The first great LoL Mastermind
Without a doubt the most famous American player in League of Legends is Yiliang “Doublelift” Peng, the legendary AD carry for Counter Logic Gaming. Touted as one of the best mechanical players on the North American server, his greatest criticism was his lack of strong finishes. His performance at the 2015 World Championship will play a strong factor into his enduring legacy. What many have forgotten is that in the infancy of his career Doublelift was tutored by the greatest mind in North American League of Legends, Steve “Chauster” Chau.
“my personal impact on esports i feel is insignificant to most people. as for me being remembered, i have a feeling i will be remembered as that guy who played all those roles but started stagnating near the end lol”

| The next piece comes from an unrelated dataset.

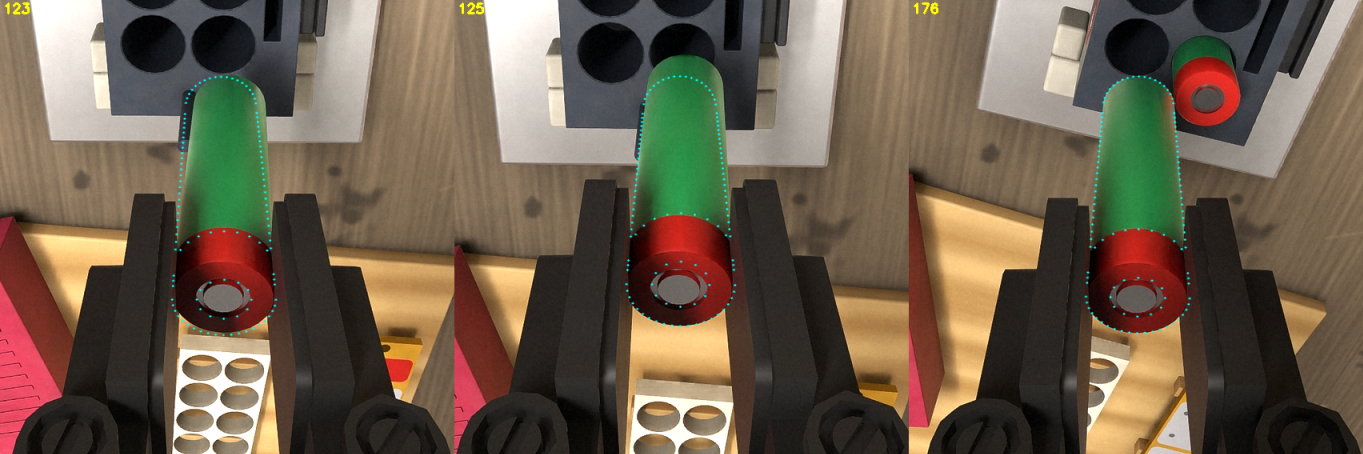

-Chauster “Final AMA” 10/24/13
The competitive League of Legends scene prior to season two was fraught with top tier players gathering and disbanding to win small events. The primary strategy was to “win lane, win game”. At the season one championship the metagame pioneered by the Europeans established itself as the best way to play the game. CLG moved Chauster from AD to support to train Doublelift as their new AD carry. Not only did he instill a sense of game knowledge to Doublelift he is also credited frequently as someone who taught the entire team how to play the game beyond the lanes.
“He had some radically different ideas and what's interesting was I remember when I was reading through that [AMA] later on a lot of the stuff he was talking about at the time that people thought that was just over analysis stuff was essentially sort of like the precursor to stuff like wave manipulation...All of these things later on became real metagame concepts that everyone had to learn eventually.”
- Duncan “Thooorin” Shields 9/5/15
As one of the first generation League of Legends players Chauster had a large impact on how one of the premier teams played the game. The underdeveloped support staff in the scene placed the burden of strategy on the players. William “Scarra” Li asserted that in the first generation of teams the top tier teams each had one player that dictated strategy, in CLG’s case this player was Chauster. Scarra’s praise of Chauster was not only for his analysis but his ability to explain the concepts to his team. The ability to teach and communicate with his teammates was one of his fundamental strengths yet it was something he considered he refined too late. Had the CLG roster been less dynamic his ability to explain and exploit the metagame may have given them a stronger resume.
While other teams struggled to develop or focused solely on lane matchups Chauster innovated more advanced team based strategy. His unique view on how the game should be played at the time was drastically different from those of his peers, but in the current environment it seems he had an incredibly accurate read on how the game would evolve. In his Grilled interview Chauster outlined his philosophy on the game: “It's not so much... people get carried away, they think it's about champion on champion, but the game is actually simply about towers and creep waves. It's not about the champion. Everything you do is indirectly related to how the creep wave and champion and towers work out.“ Even in a modern context the idea that an individual champion is irrelevant sounds extreme, yet the core concept is sound. Regardless of the region minion wave management is critical to how teams play. Whether in North America giving it to their AD carries, or European teams giving it to their top laners, or the eastern style of simply diving whichever champion shows up to collect the wave. Chauster understood this concept in League’s infancy and used it to shore up weaknesses in CLG. Unable to rely on mechanical outplays Chauster utilized minion wave management.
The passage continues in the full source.